As a child, Britney kept a prayer journal and was encouraged to have discussions with God and confide in her local pastor. Of course, as a child, it is easy to nod one’s head in blithe acceptance of a faith that perhaps holds more of a worship indoctrination than actual meaning. Britney almost certainly found pleasure in the ‘performance’ and rituals—the ceremonies that would ultimately allow her to showcase her talents. Yet, regardless of meaning, she was obviously influenced by the beliefs instilled in her by her elders.

What she was told, she believed. So, when Britney went to bed each night, she believed God was watching over her and that everything happened because of His higher reasoning. He was her mainstay. Indeed, this is illustrated as she grew up and found her dreams coming true, blessing Him for the opportunities she had, acknowledging His guidance in the albums she made and believing He places obstacles in our way to make us stronger. Britney’s early-stated philosophy on life was that: ‘He has a hand in everything, good or bad. It’s all part of God’s plan.’

In a book penned by Britney and Lynne together, called Heart to Heart, Britney wrote: ‘I pray all the time. I find a lot of comfort and strength in knowing I can talk to God and He’s listening.
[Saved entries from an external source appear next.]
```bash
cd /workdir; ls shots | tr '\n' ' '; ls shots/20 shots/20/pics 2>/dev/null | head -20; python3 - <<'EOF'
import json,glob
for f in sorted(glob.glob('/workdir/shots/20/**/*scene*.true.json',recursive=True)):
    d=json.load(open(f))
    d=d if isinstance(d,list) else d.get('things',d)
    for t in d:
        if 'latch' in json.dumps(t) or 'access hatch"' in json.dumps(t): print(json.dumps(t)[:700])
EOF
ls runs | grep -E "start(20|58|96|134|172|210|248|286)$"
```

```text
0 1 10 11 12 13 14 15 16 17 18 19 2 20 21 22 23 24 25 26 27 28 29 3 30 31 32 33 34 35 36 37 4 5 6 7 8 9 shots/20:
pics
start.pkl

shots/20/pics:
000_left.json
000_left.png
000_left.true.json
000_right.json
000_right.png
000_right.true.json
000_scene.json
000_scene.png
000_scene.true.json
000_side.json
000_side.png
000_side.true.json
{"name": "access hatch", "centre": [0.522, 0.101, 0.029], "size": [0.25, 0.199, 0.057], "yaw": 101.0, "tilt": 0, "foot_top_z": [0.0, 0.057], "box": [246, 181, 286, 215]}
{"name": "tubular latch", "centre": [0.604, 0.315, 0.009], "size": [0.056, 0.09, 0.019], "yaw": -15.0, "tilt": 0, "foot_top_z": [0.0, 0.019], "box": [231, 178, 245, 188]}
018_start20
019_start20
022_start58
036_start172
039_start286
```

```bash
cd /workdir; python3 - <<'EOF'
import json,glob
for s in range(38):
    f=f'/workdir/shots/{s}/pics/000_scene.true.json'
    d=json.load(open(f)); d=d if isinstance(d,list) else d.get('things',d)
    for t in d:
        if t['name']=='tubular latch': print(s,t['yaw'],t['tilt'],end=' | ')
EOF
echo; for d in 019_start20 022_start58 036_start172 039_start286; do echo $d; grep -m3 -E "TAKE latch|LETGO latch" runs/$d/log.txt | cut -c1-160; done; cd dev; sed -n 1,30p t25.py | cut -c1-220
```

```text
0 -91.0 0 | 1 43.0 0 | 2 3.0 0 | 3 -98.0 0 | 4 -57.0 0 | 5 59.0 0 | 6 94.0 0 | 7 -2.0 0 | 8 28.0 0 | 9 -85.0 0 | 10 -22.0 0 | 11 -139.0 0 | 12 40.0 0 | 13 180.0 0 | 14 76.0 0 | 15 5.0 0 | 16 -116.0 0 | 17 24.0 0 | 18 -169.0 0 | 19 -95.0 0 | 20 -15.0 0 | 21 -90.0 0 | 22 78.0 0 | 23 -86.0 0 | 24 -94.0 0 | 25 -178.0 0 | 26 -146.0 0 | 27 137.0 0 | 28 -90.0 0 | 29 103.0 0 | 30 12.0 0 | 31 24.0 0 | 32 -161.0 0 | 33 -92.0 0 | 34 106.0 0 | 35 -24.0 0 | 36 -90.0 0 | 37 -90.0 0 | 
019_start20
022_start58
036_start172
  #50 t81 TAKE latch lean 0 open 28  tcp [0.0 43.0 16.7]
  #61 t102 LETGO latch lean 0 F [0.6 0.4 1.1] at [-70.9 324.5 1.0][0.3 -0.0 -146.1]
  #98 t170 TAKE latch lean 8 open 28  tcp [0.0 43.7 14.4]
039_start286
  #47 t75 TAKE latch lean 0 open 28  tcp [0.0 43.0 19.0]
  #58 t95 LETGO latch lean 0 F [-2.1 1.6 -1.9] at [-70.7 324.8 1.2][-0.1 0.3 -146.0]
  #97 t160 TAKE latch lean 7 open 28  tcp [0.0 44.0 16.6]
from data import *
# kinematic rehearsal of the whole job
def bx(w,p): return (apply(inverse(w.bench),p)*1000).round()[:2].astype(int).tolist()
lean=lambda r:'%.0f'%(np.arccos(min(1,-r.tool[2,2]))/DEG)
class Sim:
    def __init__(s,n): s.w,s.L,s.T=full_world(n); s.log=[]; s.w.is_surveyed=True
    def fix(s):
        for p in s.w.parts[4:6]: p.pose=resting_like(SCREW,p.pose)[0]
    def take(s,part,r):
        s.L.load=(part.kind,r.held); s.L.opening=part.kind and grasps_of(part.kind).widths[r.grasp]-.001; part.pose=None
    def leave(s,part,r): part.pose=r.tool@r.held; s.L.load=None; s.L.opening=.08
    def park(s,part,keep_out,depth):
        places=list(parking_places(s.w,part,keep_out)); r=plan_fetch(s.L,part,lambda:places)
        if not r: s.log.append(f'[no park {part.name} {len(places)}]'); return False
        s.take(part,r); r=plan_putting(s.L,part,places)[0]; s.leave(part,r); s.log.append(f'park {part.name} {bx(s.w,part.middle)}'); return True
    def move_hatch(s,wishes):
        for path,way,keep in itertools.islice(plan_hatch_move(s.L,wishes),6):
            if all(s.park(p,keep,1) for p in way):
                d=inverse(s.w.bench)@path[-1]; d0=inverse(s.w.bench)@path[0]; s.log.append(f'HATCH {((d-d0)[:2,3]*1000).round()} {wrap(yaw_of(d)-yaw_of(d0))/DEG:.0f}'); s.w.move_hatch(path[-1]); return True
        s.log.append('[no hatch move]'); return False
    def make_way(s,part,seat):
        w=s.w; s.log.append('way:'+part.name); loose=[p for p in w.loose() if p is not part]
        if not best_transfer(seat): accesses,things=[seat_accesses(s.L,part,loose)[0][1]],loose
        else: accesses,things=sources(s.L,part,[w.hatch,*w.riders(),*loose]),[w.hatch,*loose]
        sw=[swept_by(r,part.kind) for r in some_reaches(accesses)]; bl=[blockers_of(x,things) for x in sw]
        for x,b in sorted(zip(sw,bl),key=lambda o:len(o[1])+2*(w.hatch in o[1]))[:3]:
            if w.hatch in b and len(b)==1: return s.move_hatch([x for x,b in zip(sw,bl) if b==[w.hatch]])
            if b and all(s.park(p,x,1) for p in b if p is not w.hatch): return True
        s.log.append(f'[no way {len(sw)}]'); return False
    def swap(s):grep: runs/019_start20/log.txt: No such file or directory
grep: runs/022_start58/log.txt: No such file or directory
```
That’s the way we were raised.’ On the wall above her bed, she hung a cross-stitch of the 18th-century prayer:

Now I lay me down to sleep

I pray the Lord my soul to keep

If I should die before I wake

I pray the Lord my soul to take.

Each night before bed, Britney wrote down her thoughts for ‘God to read’. Her jottings complete, she kneeled at her bed and prayed, hands steep led in prayer. Then she reached under the blue, glass-plated bedside lamp and turned out the light to disappear into dreamland.